Alice: More of a me thing.
Josh: Well, the arm is breathable, food galore, no predators in the vicinity. Is it time? No?
Alice: If we let them out we have to tell them we’re utterly lost, no idea where are, and not a bunny in sight to get a message to our friends.
Fen: And they’ll be homesick and scared and cranky and hungry.
Margo: We’ll have to build infrastructure from scratch.
Fen: So, who wants to do the honors?
Margo: You carried the whole world in your cooch. You earned it.
Fen: Thanks for saying that, but new Fillory needs a leader, and as its literal birth mother I feel I get to say I hereby dub thee, High King Margo the Creator.
Margo: Fine, make a meal out of it. You guys know our lives about to get even weirder in some insane way we can’t possibly predict.
Josh: I find that somehow perversely comforting.
Alice: So do I, and that’s how I know it’s our story.
Eliot: Charlton, you look like you.
Charlton: I also feel like me. If you touch me but also inside. It’s nice.
Eliot: Well this is weird.
Charlton: Good weird. I have an awkward question. I often ask myself what you’d say and the answer is, ‘Of course not. Don’t be stupid, Charlton. Eliot isn’t the kind of guy…
Eliot: Charlton, ask.
Charlton: I wonder whether you could ever be romantically inclined toward someone like me.

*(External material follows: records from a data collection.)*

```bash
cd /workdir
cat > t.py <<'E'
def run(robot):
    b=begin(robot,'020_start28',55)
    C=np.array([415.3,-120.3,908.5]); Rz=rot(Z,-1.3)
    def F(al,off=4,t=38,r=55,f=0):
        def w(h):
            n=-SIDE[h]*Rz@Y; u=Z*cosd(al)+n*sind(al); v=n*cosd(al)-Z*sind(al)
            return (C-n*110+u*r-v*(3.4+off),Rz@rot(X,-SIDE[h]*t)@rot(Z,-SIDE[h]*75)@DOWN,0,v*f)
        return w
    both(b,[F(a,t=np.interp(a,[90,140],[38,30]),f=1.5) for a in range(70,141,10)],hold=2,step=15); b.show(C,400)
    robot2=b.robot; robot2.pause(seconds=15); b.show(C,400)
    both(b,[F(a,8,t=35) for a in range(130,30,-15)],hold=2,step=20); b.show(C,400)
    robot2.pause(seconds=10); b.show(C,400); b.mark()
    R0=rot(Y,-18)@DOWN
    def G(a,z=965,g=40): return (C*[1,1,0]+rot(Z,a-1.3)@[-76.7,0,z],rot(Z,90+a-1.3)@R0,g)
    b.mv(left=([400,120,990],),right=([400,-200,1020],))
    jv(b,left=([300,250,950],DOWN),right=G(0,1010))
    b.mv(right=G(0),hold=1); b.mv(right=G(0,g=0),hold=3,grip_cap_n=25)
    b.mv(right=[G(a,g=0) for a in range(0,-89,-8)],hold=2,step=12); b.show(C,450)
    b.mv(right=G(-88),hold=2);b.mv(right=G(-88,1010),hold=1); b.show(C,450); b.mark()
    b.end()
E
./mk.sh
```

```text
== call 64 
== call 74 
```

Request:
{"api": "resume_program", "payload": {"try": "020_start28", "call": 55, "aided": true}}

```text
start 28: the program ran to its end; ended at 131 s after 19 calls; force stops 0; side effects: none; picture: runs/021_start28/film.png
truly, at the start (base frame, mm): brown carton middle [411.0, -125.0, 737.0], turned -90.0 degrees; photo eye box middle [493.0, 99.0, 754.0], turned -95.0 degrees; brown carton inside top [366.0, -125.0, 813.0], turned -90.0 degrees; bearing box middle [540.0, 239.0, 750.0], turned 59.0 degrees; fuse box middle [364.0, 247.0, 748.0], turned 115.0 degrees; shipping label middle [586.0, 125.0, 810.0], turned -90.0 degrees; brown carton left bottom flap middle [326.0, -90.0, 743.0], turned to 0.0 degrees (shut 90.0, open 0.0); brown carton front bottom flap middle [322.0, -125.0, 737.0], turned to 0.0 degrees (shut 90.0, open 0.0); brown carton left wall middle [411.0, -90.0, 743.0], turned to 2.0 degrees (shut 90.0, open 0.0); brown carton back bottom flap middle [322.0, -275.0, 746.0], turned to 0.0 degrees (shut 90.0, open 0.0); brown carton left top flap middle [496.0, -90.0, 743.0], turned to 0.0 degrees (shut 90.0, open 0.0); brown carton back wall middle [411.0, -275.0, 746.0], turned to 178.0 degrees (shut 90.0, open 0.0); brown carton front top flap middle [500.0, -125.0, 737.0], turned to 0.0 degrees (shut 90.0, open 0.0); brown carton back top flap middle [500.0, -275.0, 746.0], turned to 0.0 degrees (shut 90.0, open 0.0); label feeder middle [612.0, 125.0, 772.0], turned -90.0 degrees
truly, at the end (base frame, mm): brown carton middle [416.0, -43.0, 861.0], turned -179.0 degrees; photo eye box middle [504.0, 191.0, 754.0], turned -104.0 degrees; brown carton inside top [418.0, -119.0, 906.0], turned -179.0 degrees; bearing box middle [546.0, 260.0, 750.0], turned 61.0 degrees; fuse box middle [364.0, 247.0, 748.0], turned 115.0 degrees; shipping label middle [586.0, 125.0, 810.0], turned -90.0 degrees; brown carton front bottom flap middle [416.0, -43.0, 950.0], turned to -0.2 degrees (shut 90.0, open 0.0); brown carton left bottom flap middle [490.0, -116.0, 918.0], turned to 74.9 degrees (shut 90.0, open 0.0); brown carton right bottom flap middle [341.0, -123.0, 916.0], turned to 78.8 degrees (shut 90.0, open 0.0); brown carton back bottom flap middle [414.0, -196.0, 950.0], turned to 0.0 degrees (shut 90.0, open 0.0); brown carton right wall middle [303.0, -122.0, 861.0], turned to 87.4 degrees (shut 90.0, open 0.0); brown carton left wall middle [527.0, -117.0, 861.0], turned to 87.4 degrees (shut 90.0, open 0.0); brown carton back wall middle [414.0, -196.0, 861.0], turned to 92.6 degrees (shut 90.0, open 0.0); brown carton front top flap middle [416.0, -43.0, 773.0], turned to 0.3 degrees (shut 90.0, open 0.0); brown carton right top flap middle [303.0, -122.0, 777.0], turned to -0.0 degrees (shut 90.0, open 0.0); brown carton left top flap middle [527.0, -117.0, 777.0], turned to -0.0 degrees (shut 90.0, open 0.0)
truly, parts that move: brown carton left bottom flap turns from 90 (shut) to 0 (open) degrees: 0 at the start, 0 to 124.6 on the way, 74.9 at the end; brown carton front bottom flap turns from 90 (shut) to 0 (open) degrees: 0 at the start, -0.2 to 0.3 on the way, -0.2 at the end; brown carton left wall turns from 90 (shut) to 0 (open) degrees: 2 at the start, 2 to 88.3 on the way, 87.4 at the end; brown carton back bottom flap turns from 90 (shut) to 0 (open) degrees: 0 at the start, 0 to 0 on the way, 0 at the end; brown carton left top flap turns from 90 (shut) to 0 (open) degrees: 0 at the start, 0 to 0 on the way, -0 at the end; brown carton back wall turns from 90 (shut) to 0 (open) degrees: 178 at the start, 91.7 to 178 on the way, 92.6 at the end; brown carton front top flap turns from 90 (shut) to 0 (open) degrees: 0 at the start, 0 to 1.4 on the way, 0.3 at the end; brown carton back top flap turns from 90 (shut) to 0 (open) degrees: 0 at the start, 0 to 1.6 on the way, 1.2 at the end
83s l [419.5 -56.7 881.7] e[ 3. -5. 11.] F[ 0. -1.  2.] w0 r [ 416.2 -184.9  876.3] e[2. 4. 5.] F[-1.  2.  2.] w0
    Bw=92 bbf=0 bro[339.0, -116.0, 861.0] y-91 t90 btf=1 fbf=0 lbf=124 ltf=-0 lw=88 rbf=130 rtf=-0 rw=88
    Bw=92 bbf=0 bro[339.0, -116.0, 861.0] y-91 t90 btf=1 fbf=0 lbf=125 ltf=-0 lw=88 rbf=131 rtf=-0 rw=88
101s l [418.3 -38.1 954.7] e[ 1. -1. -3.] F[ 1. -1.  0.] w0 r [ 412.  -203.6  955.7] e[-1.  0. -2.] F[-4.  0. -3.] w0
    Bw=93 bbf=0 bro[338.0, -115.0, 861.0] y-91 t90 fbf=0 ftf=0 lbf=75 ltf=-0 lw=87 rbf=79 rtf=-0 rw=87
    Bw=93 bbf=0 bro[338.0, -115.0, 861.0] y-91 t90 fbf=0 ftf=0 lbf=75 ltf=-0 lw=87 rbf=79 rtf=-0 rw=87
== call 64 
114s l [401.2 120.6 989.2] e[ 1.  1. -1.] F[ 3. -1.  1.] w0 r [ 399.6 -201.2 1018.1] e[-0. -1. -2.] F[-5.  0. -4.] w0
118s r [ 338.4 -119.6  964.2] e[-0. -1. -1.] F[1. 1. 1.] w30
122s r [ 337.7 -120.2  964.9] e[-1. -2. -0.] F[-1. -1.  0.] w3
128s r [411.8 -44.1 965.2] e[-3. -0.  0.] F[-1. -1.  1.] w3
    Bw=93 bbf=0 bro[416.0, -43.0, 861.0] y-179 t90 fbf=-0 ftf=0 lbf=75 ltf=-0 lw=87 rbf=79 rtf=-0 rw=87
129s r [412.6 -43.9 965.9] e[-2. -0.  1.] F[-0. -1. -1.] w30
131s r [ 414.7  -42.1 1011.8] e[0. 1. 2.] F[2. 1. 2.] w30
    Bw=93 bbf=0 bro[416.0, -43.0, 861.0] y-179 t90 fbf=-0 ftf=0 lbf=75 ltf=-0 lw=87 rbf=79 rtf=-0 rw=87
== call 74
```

Eliot: Uh, a thousand-year-old Fillorian in a pervert ghost’s body wearing a transfiguration amulet?
Charlton: A man who knows you well, is emotionally available, and plans to stick around.
Eliot: Well shit, Charlton.
Charlton: Are we going somewhere?
Eliot: Upstairs, to explore this further.
Santa: Oh hey, Alice.
Alice: Did I sleep until December?
Santa: I couldn’t resist giving out a few more gifts while I’m here. Given your quest-heavy lifestyle, there’s no guarantee any of you will live to see Christmas. Sit, have a cookie.
Zelda: This room is warded but not for long. That way a portal will take you to Brakeblls. Go. Alice, when you recover the seed…
Alice: I only have one good hand we need you. I can’t…
Zelda: There’s something master magicians know: You can never fully control external circumstances -- they may even be actively hostile -- but you can control the ones inside you. And one hand is plenty. I’ve always known you’ll get there.
Alice: But today?
Zelda: Try, OK. Just try. Go now, hurry.
Alice: Come with us.
Zelda: I can’t. I’m going to have to initiate permafrost. It’ll stop the dead from using the fountains to get to other worlds. Once I initiate, every portal will close within minutes.
Alice: We can’t just leave you here.
Zelda: For a Librarian, death isn’t the end. It is merely a transfer to another branch. Go.
Alice: Wait Zelda. Thank you, for everything.